I am getting nowhere with this.
is there a trick to do these? I keep getting more and more variations of i. like i^2-1, and (1-i^2)-1

ix + (1+i)y=i
(1-i)x + y-iz=1
y + z = 1

ix + (1+i)y = i
i(1-i)x - (i^2-1)z = i-1 [iR2-r3]
[(1-i)(1+i)-i]x - (1+i)iz = (1+i)-i [(1+i)R2-R1]

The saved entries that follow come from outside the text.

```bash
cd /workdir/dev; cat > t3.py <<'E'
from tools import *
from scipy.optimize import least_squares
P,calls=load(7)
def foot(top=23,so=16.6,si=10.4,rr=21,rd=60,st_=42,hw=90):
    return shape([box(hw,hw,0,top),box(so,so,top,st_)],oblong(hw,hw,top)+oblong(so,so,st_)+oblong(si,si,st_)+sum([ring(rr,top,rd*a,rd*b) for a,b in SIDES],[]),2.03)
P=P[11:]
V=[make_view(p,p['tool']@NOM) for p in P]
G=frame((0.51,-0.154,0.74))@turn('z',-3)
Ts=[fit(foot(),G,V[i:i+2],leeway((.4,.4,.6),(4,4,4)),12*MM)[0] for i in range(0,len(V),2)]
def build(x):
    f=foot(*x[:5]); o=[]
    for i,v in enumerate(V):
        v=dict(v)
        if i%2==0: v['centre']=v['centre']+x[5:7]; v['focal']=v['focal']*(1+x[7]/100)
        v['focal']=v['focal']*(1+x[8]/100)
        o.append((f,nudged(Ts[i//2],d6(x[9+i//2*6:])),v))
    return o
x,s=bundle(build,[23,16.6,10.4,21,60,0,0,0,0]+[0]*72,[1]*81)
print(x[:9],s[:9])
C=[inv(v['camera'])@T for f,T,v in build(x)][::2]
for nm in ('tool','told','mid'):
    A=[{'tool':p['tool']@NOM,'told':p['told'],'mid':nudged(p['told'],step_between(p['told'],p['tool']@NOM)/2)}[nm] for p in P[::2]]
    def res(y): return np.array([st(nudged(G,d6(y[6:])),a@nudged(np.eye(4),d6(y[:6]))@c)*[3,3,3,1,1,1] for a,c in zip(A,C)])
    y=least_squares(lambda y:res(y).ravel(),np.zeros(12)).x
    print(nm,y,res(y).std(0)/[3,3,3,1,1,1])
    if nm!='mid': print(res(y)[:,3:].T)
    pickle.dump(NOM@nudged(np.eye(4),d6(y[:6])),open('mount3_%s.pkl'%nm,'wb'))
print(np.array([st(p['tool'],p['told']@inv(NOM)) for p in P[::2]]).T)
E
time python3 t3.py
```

okay.. and i simplified this, and got stuck.

ix + (1+i) = i
i(1-i)x + (1-i^2)z = i-1
[(1-i^2)-i]x - (1+i)iz = 1

any help would be great, thanks.

Last edited: Sep 30, 2007
2. Sep 30, 2007

Staff: Mentor

Since i is the sqrt(-1) then i^2 = -1. That will simplify all of your powers of i down to simple complex numbers. Other than that there is nothing different or unusual in solving this system.

3. Sep 30, 2007

HallsofIvy

Looks to me like it's straight forward. If y+ z= 1 then clearly z= 1- y. Put that into the second equation and you have (1-i)x+ y- i- iy= (1-i)x+ (1-i)y= 1- i so x+ y= 1. From that, y= 1-x so the first equation becomes ix+ (1+i)(1-x)= ix+ 1-x+i- ix= x+ 1-i= i. That should be easy to solve.